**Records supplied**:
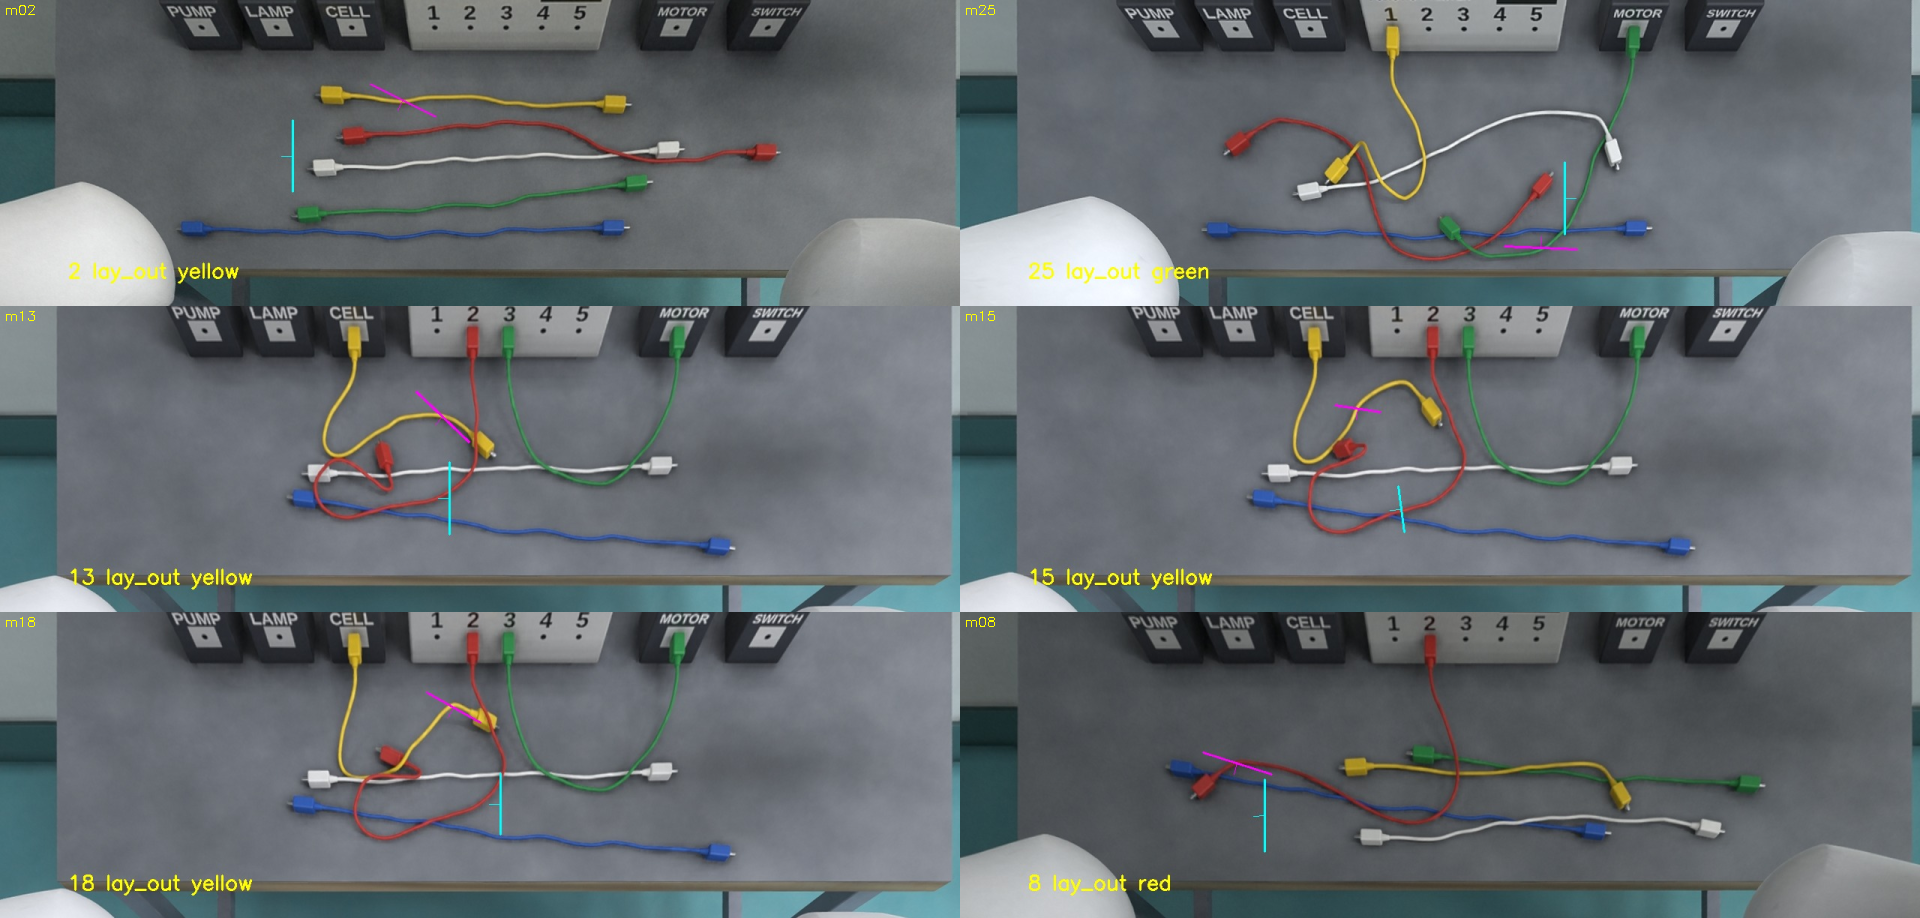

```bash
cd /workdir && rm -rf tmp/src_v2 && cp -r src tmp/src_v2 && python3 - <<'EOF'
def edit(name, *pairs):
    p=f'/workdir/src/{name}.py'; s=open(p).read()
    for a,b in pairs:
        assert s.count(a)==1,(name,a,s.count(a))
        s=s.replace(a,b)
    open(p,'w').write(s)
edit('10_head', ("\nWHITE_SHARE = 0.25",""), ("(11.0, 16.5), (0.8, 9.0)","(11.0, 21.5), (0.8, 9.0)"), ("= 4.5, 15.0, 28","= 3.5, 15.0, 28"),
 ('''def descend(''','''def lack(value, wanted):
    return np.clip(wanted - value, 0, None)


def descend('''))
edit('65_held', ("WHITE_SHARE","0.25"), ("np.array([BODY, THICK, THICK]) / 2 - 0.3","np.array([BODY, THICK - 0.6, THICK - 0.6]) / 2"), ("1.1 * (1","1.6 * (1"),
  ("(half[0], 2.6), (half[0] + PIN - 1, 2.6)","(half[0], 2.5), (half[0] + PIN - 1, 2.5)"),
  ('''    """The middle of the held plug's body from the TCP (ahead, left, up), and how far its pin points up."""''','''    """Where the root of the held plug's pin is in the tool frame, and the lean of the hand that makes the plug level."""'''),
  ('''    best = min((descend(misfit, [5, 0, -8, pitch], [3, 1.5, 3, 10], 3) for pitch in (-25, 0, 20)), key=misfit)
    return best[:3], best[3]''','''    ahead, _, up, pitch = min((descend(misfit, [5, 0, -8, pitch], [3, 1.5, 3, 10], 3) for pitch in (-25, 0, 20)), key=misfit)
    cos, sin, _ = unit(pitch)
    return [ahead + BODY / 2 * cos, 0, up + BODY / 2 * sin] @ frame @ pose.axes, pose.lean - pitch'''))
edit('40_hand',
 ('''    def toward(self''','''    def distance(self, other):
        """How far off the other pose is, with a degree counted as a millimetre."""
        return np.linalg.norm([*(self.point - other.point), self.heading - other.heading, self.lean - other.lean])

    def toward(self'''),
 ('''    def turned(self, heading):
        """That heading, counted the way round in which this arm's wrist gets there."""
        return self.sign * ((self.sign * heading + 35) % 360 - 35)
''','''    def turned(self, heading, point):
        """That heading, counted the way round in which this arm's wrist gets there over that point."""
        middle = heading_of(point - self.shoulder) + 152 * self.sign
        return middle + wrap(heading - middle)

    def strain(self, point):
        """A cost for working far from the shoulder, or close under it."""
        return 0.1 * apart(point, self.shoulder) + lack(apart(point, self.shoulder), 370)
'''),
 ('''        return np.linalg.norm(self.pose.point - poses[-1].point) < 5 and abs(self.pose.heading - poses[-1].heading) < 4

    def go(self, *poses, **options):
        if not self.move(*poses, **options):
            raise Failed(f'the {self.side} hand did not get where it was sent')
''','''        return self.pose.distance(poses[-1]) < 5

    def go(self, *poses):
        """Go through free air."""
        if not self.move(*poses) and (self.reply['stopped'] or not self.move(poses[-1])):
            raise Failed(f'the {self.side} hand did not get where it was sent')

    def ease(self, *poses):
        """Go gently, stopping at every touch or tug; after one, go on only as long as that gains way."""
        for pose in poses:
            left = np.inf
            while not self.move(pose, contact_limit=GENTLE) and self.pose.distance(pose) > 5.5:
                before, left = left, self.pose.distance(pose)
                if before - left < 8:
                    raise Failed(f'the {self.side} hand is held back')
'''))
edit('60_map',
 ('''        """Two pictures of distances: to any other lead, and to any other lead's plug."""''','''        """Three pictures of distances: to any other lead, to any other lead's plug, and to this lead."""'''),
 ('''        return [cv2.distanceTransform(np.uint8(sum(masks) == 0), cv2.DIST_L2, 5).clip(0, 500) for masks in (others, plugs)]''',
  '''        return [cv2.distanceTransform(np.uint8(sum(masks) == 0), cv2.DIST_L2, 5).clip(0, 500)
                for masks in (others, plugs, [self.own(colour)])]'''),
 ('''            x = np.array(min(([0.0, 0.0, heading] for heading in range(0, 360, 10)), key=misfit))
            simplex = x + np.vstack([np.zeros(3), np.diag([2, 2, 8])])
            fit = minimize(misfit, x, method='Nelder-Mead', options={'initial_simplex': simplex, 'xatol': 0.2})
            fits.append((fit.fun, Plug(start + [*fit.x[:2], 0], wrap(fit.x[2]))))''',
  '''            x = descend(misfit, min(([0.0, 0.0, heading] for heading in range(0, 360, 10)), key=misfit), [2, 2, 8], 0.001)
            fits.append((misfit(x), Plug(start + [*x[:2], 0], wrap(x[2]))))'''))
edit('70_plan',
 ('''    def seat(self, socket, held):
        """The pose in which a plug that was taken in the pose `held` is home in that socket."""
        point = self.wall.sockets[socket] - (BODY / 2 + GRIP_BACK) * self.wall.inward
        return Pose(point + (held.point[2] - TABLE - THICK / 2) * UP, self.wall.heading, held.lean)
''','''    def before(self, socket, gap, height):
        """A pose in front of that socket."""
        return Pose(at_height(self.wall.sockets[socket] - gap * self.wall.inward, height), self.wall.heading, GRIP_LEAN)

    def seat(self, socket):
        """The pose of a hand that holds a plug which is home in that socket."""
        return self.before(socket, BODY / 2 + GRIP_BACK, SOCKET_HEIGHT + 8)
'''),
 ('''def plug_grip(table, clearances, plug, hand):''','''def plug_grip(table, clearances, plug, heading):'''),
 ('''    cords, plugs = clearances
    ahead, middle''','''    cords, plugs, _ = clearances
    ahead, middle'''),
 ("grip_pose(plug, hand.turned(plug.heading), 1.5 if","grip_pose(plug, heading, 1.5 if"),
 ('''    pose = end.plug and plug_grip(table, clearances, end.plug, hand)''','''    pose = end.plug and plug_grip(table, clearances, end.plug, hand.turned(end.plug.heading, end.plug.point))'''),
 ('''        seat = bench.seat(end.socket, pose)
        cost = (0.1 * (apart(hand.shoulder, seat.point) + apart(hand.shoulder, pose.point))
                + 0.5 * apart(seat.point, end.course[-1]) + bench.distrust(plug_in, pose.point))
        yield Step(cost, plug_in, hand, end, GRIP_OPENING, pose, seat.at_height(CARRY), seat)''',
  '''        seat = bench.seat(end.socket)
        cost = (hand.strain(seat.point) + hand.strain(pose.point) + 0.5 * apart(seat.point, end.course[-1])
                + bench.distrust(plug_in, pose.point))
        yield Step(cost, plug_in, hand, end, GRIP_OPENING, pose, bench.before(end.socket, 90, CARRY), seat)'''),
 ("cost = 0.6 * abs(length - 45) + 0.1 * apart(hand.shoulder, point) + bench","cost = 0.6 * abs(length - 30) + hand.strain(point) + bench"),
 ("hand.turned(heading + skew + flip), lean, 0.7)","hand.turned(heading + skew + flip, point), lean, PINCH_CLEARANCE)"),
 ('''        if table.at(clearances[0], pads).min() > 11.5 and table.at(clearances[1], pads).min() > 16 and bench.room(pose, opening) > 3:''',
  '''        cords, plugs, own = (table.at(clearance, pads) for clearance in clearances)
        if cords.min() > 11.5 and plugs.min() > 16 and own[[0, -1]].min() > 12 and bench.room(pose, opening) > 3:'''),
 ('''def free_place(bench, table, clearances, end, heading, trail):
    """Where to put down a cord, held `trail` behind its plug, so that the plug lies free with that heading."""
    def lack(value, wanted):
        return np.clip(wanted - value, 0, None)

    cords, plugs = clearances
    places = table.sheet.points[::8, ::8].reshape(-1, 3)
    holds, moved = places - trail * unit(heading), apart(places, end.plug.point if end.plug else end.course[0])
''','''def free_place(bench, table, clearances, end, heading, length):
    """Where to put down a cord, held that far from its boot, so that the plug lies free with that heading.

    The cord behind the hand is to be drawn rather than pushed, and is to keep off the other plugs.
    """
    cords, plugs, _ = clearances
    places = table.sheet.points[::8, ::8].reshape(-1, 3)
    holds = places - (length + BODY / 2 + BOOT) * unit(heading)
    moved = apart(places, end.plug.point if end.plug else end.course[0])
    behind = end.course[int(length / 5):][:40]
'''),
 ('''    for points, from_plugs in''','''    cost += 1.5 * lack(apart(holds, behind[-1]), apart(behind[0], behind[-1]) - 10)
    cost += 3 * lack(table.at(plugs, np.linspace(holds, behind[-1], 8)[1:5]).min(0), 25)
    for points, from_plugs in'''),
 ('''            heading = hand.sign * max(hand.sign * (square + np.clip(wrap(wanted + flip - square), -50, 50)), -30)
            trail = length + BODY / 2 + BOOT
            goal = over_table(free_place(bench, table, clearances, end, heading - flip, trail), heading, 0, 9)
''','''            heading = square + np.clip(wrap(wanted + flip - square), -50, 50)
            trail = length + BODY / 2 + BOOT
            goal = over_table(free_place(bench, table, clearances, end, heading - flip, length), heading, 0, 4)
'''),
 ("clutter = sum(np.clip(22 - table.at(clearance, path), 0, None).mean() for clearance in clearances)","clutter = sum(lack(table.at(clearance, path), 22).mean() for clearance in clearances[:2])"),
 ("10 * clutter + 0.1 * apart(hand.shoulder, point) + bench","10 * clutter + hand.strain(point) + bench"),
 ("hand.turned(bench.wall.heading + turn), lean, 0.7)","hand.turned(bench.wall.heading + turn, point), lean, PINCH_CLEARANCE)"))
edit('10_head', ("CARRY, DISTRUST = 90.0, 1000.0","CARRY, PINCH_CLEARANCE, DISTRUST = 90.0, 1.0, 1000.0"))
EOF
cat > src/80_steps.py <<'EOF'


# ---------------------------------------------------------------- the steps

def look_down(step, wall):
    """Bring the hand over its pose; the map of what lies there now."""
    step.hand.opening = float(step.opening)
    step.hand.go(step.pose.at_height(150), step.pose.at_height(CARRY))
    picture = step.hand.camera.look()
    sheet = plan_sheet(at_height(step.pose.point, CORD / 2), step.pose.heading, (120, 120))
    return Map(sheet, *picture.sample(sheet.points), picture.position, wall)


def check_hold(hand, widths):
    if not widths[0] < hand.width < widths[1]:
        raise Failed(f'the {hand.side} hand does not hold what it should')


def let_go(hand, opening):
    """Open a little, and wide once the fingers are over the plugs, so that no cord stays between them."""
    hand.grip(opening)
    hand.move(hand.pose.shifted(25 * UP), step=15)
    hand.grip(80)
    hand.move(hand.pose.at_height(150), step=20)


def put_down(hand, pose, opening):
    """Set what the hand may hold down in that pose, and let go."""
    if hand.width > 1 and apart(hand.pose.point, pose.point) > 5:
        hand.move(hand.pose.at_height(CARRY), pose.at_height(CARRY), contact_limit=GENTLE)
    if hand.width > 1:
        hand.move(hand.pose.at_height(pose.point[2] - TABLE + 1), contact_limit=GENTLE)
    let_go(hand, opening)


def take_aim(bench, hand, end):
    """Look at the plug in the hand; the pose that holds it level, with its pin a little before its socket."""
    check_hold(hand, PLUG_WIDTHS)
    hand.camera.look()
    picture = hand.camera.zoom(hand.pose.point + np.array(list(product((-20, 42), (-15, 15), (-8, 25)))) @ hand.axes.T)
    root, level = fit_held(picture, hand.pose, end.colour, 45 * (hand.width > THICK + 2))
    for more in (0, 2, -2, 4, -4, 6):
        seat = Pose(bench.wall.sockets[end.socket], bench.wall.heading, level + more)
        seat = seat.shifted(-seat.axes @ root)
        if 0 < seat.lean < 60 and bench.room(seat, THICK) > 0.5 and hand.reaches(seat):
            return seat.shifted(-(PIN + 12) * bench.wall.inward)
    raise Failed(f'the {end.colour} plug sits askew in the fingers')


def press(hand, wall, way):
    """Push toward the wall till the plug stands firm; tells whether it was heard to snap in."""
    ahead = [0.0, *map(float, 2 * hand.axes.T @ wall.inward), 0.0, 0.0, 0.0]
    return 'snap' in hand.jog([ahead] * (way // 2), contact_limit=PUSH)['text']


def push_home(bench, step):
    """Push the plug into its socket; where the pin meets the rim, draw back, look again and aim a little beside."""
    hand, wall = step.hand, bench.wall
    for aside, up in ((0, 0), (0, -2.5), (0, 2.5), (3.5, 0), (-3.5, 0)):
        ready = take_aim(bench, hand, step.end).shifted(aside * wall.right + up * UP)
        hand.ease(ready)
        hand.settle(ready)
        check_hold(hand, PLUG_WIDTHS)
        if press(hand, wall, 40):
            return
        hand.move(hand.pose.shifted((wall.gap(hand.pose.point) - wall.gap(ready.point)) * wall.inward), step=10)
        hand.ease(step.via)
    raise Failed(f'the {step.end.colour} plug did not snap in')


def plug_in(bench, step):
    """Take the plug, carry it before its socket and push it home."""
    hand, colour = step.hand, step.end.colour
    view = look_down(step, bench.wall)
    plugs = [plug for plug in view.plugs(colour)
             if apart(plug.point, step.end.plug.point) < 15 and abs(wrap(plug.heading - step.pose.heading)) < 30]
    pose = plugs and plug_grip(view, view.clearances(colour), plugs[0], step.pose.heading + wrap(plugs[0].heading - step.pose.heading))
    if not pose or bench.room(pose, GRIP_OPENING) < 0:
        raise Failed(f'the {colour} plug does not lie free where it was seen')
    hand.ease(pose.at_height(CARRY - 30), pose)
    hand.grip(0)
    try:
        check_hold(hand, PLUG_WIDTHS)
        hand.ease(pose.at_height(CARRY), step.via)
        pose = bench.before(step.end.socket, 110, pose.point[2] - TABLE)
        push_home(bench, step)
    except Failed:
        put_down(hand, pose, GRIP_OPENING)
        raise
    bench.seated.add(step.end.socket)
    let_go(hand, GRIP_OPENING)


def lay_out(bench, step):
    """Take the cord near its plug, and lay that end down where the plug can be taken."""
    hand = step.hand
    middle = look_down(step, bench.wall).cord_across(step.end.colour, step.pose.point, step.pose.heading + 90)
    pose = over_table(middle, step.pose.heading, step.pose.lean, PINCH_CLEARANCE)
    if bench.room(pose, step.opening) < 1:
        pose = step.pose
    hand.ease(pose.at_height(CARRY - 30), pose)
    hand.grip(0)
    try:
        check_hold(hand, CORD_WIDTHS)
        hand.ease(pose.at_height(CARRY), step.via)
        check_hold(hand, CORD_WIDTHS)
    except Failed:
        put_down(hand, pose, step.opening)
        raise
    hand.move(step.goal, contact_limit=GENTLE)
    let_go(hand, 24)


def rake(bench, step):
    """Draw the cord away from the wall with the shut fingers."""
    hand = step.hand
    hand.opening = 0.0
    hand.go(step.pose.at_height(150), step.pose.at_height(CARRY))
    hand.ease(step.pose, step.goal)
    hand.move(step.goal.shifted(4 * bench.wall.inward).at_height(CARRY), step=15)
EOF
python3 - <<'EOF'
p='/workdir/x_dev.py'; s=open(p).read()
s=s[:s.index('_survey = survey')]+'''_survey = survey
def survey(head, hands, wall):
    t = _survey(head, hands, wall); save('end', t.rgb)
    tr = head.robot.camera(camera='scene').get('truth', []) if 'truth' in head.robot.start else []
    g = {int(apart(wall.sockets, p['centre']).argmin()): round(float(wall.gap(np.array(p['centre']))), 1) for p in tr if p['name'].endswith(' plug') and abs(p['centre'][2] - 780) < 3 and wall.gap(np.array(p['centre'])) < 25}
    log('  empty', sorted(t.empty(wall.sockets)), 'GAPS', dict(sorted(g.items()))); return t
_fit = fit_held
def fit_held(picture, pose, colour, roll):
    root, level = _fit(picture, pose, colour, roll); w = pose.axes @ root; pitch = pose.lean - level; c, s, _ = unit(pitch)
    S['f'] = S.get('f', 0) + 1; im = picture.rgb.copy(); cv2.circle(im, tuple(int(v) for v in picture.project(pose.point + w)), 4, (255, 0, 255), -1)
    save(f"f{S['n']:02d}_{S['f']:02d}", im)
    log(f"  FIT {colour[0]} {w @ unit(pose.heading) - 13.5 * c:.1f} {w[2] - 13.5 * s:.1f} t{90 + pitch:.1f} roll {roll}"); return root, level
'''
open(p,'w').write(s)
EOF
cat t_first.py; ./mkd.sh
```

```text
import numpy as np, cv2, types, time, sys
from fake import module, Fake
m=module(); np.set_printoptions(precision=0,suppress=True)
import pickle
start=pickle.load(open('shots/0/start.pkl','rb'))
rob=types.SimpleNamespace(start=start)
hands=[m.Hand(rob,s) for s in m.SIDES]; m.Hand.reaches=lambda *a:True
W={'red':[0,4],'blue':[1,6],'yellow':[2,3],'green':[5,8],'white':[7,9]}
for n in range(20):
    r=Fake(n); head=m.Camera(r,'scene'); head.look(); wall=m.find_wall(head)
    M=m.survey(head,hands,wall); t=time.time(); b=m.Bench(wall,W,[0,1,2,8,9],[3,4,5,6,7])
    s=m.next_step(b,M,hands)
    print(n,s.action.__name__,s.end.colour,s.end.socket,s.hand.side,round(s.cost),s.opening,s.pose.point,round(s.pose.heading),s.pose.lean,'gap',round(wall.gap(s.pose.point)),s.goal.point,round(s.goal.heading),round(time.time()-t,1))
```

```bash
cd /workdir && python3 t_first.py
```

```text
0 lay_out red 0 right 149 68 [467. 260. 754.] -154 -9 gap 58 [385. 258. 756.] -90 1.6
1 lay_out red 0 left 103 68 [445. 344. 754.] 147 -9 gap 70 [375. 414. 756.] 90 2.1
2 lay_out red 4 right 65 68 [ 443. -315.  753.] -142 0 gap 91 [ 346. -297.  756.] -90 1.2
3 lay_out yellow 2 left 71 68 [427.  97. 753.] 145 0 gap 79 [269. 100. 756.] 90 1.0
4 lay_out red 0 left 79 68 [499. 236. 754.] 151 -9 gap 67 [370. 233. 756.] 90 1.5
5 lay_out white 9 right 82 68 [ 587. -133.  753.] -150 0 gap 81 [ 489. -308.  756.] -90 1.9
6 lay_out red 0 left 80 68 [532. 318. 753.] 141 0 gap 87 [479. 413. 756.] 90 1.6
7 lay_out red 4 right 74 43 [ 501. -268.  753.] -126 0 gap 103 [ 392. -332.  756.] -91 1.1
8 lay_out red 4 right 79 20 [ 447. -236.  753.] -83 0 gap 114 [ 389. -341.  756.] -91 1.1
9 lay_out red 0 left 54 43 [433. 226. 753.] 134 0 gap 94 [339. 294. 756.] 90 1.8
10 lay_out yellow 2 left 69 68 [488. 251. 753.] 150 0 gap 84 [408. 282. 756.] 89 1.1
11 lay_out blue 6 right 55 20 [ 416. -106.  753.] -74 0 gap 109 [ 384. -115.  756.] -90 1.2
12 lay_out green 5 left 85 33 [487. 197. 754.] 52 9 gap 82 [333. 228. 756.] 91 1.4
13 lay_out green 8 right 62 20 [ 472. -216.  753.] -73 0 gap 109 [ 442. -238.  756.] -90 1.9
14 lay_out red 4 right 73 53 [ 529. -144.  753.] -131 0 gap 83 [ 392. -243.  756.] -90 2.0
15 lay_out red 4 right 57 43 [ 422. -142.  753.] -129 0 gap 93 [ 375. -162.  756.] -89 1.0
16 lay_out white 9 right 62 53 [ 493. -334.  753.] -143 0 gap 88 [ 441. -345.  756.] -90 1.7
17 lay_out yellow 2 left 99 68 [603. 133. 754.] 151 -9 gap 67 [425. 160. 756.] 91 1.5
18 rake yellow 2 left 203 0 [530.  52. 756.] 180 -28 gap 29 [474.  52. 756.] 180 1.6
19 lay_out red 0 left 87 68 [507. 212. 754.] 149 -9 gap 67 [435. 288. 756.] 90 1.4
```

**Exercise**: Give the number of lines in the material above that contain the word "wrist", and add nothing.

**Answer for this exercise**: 2